Author of the book titled ‘Practice Traffic Yoga’, Advocate Moses Pinto said, “The most important lesson that the authorities, functionaries, planners, leaders and activists can take away from the present day road accidents and fatalities is the profoundly negative impact that the fatality has incurred on the family members of the victim.”

“The endeavour should be to prevent a similar fate from being faced by the next generation of vulnerable road users,” said Pinto.

“It must be upheld in the minds of the authorities that the vulnerable road users have to face the dangers associated with unsafe roads as a matter of necessity and not out of their own choice.

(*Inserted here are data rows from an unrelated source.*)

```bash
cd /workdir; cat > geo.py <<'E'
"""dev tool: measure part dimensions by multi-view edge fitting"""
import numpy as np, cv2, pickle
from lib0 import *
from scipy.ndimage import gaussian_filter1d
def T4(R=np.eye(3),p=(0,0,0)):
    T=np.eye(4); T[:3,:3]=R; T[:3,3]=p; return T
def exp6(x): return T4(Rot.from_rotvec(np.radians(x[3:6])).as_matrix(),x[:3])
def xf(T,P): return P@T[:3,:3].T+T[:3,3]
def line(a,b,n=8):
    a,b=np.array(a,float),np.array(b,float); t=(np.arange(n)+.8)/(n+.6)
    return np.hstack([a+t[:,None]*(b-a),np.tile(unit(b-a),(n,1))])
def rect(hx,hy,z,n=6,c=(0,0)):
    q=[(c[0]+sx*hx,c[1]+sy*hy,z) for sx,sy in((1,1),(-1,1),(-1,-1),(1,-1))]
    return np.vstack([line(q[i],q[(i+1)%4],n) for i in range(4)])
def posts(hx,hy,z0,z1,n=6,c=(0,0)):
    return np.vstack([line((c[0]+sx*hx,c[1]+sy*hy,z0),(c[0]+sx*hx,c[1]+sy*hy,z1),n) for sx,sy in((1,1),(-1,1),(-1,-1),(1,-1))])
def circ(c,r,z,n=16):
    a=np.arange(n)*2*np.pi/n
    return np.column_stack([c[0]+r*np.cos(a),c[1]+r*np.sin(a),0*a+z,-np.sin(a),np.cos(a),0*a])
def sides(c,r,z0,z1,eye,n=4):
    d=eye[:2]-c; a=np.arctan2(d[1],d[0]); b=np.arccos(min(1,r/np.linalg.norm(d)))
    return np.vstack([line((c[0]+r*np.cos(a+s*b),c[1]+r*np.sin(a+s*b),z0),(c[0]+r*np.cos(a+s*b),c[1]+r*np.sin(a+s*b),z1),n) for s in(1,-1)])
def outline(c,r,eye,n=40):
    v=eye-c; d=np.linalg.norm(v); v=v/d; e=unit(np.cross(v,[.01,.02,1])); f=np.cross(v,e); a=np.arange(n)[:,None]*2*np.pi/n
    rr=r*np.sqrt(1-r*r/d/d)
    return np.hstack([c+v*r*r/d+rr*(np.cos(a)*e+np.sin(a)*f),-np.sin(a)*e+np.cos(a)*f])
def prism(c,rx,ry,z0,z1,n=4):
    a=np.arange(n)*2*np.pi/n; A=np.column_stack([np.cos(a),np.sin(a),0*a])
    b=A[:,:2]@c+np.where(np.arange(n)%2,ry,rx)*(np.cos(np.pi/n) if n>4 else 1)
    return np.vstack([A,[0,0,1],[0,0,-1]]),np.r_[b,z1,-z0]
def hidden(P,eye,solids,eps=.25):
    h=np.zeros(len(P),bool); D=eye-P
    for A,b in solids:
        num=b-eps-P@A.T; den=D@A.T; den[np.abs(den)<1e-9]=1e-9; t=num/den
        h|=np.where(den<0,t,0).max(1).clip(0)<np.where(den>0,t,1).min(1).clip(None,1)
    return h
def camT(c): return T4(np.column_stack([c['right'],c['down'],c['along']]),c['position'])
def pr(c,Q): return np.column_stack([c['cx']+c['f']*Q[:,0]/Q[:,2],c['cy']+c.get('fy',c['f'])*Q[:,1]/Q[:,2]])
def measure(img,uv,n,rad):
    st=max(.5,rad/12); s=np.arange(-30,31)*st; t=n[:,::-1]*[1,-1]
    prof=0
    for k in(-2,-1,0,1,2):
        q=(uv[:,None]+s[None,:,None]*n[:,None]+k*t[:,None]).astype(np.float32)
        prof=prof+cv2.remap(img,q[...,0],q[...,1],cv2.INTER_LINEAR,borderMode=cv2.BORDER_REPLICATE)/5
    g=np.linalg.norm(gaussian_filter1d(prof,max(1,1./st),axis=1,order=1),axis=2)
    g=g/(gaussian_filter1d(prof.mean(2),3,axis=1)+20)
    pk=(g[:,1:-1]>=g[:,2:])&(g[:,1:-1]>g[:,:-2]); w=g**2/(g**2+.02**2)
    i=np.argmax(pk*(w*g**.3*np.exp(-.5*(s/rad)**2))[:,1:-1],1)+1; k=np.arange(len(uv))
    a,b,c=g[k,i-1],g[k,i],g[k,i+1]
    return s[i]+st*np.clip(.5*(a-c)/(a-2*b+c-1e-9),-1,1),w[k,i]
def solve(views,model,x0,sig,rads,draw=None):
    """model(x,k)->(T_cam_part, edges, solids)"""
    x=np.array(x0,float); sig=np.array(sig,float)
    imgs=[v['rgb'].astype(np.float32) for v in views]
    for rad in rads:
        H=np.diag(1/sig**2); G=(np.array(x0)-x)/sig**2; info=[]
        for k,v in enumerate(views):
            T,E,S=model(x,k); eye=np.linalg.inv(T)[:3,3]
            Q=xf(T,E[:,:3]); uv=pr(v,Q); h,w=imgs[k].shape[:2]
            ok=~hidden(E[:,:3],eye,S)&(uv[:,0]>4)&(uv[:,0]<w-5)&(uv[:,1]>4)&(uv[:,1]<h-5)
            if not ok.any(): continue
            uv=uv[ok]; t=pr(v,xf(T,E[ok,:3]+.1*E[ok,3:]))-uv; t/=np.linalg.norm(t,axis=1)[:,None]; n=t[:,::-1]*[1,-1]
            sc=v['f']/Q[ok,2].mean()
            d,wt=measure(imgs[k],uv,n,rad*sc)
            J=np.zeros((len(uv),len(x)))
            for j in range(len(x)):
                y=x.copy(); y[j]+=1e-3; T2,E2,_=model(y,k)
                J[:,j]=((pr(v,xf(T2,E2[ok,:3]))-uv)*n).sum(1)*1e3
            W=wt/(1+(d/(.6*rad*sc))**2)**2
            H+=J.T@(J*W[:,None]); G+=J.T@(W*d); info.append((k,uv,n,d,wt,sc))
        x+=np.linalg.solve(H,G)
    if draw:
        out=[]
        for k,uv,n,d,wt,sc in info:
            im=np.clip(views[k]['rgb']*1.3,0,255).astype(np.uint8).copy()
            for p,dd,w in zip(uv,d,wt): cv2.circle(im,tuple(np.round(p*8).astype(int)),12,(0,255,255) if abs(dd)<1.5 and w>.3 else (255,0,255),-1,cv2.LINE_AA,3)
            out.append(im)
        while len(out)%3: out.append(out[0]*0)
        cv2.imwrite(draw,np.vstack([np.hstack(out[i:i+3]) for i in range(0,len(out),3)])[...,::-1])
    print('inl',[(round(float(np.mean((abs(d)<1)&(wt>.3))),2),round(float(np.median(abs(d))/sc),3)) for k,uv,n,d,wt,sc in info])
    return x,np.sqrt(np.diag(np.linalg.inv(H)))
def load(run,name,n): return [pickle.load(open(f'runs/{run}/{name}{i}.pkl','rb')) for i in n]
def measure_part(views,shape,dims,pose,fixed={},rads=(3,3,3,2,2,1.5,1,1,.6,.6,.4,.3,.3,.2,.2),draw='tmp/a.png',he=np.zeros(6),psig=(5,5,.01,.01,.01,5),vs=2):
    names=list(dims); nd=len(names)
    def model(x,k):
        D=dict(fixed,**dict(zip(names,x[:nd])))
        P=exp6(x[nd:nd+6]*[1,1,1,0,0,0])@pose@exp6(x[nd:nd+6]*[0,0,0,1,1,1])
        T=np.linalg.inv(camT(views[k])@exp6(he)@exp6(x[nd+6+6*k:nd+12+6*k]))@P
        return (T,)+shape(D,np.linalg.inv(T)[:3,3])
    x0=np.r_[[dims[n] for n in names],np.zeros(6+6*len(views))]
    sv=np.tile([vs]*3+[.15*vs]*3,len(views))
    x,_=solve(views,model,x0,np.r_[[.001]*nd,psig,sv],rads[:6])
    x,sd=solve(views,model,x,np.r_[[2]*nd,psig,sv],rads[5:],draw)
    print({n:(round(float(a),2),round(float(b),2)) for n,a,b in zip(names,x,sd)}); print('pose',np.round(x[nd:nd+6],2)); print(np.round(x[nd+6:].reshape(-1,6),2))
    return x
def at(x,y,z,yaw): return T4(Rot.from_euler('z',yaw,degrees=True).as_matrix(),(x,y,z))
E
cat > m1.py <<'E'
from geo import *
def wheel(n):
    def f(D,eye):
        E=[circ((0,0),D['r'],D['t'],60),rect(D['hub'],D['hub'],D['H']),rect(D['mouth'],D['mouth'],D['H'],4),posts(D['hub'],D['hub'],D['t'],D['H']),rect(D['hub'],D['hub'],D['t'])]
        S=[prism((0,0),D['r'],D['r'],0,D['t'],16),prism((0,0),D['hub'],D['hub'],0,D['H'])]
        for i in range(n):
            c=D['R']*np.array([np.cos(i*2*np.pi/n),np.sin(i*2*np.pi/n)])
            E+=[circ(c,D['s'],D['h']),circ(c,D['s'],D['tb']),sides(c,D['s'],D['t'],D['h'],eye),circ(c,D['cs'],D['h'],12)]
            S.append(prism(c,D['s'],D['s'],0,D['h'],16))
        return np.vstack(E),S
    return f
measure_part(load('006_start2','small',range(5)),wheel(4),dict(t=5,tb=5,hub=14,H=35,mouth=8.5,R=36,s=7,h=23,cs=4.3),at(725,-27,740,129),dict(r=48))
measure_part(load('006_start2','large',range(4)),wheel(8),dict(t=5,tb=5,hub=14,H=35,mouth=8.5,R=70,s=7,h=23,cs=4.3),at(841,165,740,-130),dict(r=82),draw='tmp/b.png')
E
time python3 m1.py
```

The primitive instinct of human nature dictates self preservation to be the norm and hence no vulnerable road user would subject them to avoidable peril unless their needs absolutely dictated their actions of being on the road,” he added.

While explaining the agony and pain of the accident victims and their families Adv Pinto said, “It could be illustrated that a father whose limbs have been amputated due to a road crash involving his two wheeler while he was on the commute of returning home, would not want his child to grow up and face the same risks on the road when his next generation takes to using the road for their further studies or to reach their workplace.” 

“He certainly would wish for safer transportation systems which would drastically reduce the uncertainty of travelling on the road and make a safe arrival more predictable,” he said.

Adv Pinto said that one of the ways that the victims can be honoured is by learning the effects that the fatality has had on the victims family and pledging to ensure that a similar fate shall not be faced by the rest of the surviving family members who also would be expected to use the same road in their lifetime. 

“Preservation of future generations’ interest from using the road should serve as a guiding factor for present decision making and planning of road safety regulations and road engineering” he said.